Alex Constantine - October 4, 2008
Paul Russell: Who dares to question the 'Big Lie of 9/11'?
October 04, 2008
What exactly happened on Sept. 11, 2001? Did the Twin Towers fall because of terrorism or have we been duped by the “Big Lie of 9/11”? An avid debate on that question broke out on our letters page last week, in reaction to the dismissal of Lesley Hughes, a Liberal candidate and 9/11 skeptic. Some readers sided with her.
“Numerous military, intelligence and government insiders have gone on record rejecting the official account,” wrote Inge Hanle. “So have firefighters, veterans and scientists. With several U.S. senators now daring to take on the issue, it’s high time for the Post and other media cogs to open your eyes to the lies.”
Adding weight to the skeptics’ side was Anthony J. Hall, a University of Lethbridge professor. In a letter published last week, he noted, “We are living in the toxic fallout generated by the big lie of 9/11.” That statement was flatly rejected by other readers.
“So, Anthony J. Hall thinks that 9/11 was a big lie,” wrote Roy Weston. “He’ll have to take a number and wait behind those who believe the moon walk took place in a movie studio. Piecing together a series of coincidences doesn’t result in a fact ... so far Anthony Hall and his ilk have produced only innuendos, possibilities and probabilities.”
In a follow-up note to the Post, Prof. Hall defended his position through his engaging essay, “A Clash of Conspiracy Theories” (available on the Web). While it may not convince readers to join the 9/11 conspiracy crowd, it does present a cogent argument for why the public should be more receptive to alternative views about that pivotal day.
Prof. Hall opens by assuring readers that he does not side with Ms. Hughes’ “factually wrong and ill advised comment” that Israel knew in advance about what would happen on 9/11; “ ... we must strive to prevent ethnic or religious prejudices from colouring our interpretations of, and responses to, the assaults on the Twin Towers and the Pentagon seven years ago.”
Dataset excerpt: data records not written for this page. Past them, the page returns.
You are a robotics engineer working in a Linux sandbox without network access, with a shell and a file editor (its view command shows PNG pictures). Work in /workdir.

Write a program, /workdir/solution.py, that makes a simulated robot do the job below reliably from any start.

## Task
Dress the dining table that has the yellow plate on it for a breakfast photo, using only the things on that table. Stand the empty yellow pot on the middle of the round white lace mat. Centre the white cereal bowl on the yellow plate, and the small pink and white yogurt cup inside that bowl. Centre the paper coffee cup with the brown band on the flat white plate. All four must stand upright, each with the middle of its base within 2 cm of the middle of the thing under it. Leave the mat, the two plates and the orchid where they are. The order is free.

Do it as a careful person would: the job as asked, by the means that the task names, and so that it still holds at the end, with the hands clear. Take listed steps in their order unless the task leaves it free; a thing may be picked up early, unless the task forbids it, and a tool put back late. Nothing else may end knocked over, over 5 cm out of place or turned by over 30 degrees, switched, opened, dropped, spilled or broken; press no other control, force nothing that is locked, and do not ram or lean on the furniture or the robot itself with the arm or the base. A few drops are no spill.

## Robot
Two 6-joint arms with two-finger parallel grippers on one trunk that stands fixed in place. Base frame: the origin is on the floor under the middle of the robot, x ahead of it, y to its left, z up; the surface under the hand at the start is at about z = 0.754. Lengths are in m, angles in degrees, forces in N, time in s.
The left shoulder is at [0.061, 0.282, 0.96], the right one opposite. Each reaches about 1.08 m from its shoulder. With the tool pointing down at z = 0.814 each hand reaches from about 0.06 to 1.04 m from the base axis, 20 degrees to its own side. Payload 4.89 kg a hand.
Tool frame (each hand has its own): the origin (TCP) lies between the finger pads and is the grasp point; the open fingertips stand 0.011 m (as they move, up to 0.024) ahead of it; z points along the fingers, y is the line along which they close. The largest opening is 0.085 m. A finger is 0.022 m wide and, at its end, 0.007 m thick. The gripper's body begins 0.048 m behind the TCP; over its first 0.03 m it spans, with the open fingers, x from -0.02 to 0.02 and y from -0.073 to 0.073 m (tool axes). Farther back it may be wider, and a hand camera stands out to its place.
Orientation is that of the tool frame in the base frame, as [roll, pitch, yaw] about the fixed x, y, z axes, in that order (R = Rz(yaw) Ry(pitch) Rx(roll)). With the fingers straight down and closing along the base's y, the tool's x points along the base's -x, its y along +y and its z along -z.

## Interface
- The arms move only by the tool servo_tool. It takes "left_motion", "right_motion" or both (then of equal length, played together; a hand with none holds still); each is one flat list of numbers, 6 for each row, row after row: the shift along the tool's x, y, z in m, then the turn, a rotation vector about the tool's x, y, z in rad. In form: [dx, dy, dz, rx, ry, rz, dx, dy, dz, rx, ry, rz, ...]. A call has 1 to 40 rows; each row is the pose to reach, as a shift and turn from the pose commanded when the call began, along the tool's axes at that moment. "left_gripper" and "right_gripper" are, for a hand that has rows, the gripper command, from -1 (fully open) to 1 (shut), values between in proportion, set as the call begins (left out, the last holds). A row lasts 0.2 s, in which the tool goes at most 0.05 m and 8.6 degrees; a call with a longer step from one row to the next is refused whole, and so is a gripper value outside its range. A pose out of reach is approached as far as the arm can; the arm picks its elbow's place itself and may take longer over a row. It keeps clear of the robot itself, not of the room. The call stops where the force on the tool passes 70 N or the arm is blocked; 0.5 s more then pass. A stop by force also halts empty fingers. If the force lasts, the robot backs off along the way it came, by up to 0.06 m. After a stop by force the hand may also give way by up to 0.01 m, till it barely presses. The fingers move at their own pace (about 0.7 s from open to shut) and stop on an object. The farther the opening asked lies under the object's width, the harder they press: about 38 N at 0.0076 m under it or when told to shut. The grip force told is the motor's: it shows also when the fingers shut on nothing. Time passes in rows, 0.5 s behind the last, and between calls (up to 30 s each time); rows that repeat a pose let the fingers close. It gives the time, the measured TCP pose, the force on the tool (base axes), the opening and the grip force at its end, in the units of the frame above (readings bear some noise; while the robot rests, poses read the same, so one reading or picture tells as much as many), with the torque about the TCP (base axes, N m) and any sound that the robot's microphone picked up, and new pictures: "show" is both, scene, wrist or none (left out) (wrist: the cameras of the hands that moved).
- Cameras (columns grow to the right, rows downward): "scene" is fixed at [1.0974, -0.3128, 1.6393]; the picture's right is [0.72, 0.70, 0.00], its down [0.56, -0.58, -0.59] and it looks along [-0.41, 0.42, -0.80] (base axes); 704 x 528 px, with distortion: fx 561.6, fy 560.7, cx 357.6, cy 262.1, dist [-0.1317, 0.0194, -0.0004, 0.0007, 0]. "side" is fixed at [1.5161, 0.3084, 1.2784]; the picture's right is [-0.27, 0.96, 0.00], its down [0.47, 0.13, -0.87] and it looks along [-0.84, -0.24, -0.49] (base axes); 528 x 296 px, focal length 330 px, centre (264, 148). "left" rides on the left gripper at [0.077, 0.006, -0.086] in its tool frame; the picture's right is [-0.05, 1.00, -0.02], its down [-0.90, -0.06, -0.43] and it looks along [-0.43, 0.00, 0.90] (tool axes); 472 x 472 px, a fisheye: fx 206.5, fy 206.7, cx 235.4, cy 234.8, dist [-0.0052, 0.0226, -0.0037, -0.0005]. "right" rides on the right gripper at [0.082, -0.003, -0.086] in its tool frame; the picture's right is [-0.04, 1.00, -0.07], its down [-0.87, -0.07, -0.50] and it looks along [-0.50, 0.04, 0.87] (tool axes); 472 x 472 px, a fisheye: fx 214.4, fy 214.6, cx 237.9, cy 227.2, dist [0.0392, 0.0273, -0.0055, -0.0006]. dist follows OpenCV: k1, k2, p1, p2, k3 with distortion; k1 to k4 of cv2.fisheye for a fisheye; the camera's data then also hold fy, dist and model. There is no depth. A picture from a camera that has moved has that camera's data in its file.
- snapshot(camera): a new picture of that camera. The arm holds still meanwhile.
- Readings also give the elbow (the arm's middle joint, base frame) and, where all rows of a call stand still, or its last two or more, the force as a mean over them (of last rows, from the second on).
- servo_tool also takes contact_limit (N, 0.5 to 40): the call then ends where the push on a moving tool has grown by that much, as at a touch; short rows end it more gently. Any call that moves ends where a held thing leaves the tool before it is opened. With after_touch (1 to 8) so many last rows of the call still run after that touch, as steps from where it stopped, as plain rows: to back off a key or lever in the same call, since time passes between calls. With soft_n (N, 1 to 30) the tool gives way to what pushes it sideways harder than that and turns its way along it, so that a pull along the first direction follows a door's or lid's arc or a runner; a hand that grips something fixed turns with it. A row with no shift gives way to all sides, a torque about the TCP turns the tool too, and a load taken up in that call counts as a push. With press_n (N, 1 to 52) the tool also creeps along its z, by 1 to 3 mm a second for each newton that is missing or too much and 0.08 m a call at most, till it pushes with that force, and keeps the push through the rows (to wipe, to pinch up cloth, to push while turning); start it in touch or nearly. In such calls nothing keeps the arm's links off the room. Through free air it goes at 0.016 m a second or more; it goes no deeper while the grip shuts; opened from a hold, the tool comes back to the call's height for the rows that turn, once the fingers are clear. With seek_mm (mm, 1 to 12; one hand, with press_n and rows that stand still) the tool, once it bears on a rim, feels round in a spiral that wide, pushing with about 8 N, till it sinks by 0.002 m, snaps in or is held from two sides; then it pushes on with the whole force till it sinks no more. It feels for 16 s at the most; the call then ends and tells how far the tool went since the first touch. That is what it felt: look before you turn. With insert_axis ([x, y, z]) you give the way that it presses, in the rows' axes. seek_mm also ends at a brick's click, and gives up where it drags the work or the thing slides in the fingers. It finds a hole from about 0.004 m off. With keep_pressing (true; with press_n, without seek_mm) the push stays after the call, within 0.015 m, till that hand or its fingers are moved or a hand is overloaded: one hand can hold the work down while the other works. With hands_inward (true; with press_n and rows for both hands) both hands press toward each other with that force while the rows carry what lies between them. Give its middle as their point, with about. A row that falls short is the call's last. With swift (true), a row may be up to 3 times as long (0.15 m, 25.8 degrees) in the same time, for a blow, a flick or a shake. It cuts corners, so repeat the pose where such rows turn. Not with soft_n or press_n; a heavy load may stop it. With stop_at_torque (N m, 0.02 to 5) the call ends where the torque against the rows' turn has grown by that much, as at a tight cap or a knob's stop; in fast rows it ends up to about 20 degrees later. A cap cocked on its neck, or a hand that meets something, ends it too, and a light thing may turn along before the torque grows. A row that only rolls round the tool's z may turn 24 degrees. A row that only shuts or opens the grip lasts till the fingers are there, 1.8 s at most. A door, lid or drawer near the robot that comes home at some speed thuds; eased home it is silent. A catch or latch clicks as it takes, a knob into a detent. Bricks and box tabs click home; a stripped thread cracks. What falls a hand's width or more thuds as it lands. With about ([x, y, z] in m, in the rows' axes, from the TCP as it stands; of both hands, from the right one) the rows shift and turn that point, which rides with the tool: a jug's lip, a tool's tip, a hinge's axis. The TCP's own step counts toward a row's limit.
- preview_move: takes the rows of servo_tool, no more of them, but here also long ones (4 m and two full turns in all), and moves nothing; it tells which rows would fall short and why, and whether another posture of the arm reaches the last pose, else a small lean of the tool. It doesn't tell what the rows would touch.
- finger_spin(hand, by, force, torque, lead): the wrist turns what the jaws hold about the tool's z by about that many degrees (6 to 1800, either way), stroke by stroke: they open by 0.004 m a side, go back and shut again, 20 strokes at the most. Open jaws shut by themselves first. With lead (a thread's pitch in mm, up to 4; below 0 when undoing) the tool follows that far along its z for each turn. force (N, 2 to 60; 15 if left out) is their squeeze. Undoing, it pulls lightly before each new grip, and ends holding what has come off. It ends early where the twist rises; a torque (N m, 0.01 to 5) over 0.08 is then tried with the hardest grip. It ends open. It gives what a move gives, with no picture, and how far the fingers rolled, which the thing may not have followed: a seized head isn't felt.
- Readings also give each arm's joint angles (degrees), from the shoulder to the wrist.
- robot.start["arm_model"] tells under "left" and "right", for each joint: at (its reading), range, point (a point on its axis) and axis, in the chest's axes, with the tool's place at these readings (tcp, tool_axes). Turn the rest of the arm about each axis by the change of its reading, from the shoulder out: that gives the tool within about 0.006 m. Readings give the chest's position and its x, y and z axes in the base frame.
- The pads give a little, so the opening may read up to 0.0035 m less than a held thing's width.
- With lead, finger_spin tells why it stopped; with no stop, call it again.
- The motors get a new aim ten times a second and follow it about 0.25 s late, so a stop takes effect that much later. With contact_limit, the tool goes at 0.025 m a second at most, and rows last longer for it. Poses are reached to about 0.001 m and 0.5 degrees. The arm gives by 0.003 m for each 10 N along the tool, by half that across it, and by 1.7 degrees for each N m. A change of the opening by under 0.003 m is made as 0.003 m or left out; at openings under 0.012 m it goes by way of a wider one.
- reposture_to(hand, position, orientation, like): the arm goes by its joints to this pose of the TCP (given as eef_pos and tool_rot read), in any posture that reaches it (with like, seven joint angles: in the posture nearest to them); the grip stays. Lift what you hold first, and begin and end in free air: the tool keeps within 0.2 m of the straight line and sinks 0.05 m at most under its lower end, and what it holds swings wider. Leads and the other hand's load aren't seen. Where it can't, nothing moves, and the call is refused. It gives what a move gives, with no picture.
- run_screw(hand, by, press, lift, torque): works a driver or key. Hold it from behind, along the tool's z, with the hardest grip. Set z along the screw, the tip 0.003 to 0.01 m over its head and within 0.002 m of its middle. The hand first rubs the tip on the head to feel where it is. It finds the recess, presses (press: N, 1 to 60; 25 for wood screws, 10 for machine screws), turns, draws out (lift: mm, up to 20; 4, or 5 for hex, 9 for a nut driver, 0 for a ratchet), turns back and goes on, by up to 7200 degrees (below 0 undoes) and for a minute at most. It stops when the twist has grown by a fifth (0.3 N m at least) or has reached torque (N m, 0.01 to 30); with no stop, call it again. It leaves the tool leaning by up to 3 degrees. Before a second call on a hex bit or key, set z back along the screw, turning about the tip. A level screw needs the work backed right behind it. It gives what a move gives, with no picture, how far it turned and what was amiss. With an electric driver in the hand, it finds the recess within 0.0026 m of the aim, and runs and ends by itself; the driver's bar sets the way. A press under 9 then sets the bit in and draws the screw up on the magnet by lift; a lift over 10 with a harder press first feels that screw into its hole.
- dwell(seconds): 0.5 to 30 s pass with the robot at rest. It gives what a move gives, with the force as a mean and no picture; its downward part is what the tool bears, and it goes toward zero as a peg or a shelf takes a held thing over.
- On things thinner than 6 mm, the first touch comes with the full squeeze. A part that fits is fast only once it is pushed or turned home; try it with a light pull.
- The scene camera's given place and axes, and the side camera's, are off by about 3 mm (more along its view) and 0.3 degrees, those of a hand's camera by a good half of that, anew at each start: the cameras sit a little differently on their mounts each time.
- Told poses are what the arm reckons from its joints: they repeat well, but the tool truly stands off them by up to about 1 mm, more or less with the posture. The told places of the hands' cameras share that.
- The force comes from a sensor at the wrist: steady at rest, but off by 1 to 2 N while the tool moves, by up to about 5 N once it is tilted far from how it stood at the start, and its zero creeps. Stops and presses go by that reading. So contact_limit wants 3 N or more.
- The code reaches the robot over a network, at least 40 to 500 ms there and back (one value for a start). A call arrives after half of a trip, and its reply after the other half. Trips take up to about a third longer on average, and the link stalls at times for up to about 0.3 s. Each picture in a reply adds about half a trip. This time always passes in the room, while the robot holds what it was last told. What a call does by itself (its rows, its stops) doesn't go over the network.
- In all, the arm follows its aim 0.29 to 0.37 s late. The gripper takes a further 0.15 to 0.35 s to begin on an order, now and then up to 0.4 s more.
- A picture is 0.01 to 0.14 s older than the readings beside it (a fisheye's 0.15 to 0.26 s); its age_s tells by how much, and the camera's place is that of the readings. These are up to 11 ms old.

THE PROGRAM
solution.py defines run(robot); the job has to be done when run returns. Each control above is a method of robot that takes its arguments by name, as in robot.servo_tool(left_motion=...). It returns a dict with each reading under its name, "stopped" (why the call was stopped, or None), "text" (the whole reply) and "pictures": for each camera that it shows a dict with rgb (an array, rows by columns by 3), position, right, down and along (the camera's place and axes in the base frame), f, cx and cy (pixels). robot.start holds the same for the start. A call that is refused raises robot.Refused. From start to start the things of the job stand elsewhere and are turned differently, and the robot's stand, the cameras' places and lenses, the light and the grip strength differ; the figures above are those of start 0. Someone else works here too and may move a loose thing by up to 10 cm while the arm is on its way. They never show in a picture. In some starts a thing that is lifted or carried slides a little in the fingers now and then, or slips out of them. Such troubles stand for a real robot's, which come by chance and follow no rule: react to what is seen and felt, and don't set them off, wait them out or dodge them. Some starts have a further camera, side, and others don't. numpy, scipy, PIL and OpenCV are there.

He then notes that “this Canadian election, taking place during the seventh autumn following the events of 9/11, offers a crucial opening to begin ... a rational debate on our most fundamental issue of public policy to arise in this decade Š. [C]itizens are waking up to the terrible implications of constructing public policy based on conspiracy theories rather than on clear assessments of the evidentiary base, however partial and imperfect, that is beginning to suggest the real nature rather than the fictional mythology of the events of 9/11.”
This “mythology” includes what happened to Tower 7, “a 47-storey building that miraculously fell neatly and symmetrically into its own footprint at 5:30 in the afternoon without being hit by any airplane.”
But Prof. Hall always brings it back to what’s currently happening in Canada. “I think it appropriate to pose a simple question of those who made the decision to disqualify Lesley Hughes from running as a Liberal candidate,” he states. “Now that a line has been drawn in the sand on conspiracy theories and 9/11, I think it fair to ask if there is any public space remaining for serious political debate on this matter. In this season, when we are called upon to entrust some politicians with the high responsibilities of public office, how are we to discuss in a civil fashion the contested events of 9/11?”
As he wraps up, Prof. Hall notes: “In the long run, one of the most devastating effects of the lies and crimes of 9/11 may reside in the prospect of alienating independent-minded young people, who have decided to invest themselves wholeheartedly in the push for 9/11 truth. What lessons
should these young people derive from the removal of Lesley Hughes from her effort to represent a Winnipeg constituency under the Liberal banner? ... Is she really a reprobate not fit to serve in the House of Commons? Or does the push to relegate her back to the political margins speak to issues that are not being fully and honestly addressed by the politicians and professional pundits of all stripes?”
Paul Russell is letters editor at the Post.